Important Points Discussed

  1. Fake News Examples and Implications : Sushant Singh Rajput Case, 5G Fake News etc. refer to the lectures to study each case. Factual and very pinpointed details about these cases are not asked in the quizzes but is good to know for related questions
  2. Types of Fake News (VERY IMPORTANT): Satire, Parody, Manipulated Content, False Context, Imposter Content, Deep Fakes etc. These classifications are asked in the exams.
  3. Fake News Concepts: Partisanship, Crowd Sourcing, Digital Illiteracy
  4. Psychological Phenomenon (VERY IMPORTANT): Cognitive Bias, Echo Chamber Effect, Implied Truth Effect, Confirmation Bias etc.
  5. Spotting Fake News (VERY IMPORTANT) : Steps to verify fake news, Check the Author, Check the Source, Check the Grammar etc.

Week 5

  1. Research Overview of Fake News Detection Methods : Who is target who is the attacker, refer to lectures.
  2. Text Based Fake News Detection : Word2Vec, Glove, BERT, Sentence BERT, Doc2Vec VERY IMPORTANT, UNDERSTAND THE DIFFERENCE BETWEEN WORD2VEC, TF-IDF etc.
  3. Image Based Fake News Detection : Visual Clarity Scores and EXIF Data
  4. Multi-modal Methods VERY IMPORTANT, GO THROUGH LECTURES: Event Adversarial Neural Networks (IMPORTANT RESEARCH PAPER)
  5. FAKE NEWS ON TWITTER :  SPOTFAKE (IMPORTANT), FAKING SANDY (IMPORANT RESEARCH PAPER)
  6. FAKE NEWS ON WHATSAPP: WHATSAPP MONITOR/TIPLINES (IMPORTANT), Categories of Misinformation.
  7. FAKE NEWS DATASETS (IMPORTANT): LIAR/LIAR-PLUS, FA-KES, NELA-GT, MediaEval 2015/2016 Dataset, FakeNewsNet, FactDrill. Go through lectures and understand the features of each dataset.
  8. OTHER FAKE NEWS APPROACHES (IMPORTANT):  TweetCred, Facebook Inspector, WhatsFarzi, CredEye.
  9. Drawbacks of BirdWatch by Twitter, analyzed by the HawkEye Paper

Week 6

This week is about policing. Focusing on types of requests by the public, types of responses by the public and the type of replies by the police. Go through the lectures thoroughly for this week.

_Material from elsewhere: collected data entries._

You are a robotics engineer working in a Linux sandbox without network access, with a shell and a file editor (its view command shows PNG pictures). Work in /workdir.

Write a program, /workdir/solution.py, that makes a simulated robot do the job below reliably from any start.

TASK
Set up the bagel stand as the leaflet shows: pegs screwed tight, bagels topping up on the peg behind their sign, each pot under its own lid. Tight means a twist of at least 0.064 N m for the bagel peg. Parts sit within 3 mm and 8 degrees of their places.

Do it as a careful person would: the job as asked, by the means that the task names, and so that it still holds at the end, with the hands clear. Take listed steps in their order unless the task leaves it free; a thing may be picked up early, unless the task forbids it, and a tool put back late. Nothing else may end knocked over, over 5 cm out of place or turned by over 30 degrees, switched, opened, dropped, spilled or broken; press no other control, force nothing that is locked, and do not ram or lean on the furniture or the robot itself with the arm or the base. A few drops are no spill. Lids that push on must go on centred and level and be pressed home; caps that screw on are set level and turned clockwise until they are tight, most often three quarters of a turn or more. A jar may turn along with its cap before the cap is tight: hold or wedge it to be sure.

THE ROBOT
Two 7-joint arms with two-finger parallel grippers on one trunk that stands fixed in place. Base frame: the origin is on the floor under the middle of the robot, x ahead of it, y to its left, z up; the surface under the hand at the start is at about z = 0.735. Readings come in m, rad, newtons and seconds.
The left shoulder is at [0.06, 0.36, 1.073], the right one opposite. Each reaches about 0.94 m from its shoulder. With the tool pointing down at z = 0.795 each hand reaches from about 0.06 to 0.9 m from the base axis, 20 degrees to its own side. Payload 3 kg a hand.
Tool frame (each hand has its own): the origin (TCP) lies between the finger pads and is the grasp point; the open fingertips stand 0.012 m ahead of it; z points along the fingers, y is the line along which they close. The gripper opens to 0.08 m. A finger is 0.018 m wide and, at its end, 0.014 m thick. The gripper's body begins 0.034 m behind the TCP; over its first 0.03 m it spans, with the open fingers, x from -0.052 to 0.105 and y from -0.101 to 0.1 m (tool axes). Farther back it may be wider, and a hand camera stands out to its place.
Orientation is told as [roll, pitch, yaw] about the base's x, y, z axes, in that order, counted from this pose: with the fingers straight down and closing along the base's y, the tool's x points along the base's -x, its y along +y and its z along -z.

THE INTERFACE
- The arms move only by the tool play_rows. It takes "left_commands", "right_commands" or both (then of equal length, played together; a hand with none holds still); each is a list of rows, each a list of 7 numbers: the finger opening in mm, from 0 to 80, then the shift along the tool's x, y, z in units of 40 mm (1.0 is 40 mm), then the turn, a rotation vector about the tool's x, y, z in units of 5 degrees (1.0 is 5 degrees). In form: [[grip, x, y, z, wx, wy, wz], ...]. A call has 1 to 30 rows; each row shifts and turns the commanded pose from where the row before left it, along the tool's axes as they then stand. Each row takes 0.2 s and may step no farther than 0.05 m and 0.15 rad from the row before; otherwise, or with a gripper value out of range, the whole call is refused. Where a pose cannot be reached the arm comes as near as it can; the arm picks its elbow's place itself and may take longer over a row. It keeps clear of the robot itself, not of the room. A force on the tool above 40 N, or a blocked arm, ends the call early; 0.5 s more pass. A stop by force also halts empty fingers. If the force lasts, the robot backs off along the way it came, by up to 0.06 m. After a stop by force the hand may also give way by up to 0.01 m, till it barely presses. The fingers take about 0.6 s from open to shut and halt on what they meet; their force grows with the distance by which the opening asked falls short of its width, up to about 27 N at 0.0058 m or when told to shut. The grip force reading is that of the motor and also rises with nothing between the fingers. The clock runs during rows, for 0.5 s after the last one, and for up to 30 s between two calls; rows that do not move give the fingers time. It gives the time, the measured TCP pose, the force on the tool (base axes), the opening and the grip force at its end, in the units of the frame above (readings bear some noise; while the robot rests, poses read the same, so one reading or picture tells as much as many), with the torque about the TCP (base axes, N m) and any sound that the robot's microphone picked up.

  1. Go through the first lecture for an idea on all the examples of police activity on Twitter for different cities.
  2. What are the outcomes of publicizing police interactions ? (Appreciation of Police, Quick Resolution etc.) Refer to the lectures.
  3. Privacy Policy and how Privacy Policies look on Different OSMs. (VERY VERY IMPORTANT)
  4. Personally Identifiable Information (PII) VERY IMPORTANT : Research Papers and Techniques to look out for FreeSWITCH, SocioCaller. GO THROUGH THE LECTURES FOR ALL THE DISCUSSIONS ON RESEARCH PAPERS AS THOSE ARE VERY IMPORTANT FROM THE EXAM'S PERSPECTIVE
  5. IDENTITY RESOLUTION (VERY IMPORTANT): How to do Identity Resolution (Nudging Nemo and other Identity Resolution Algorithms) and determining Linkability Scores.
  6. RECOMMENDATION: It's important to understand the functionality of these algorithms as discussed by professor in the lectures, specially the flowcharts which come as questions in the exam.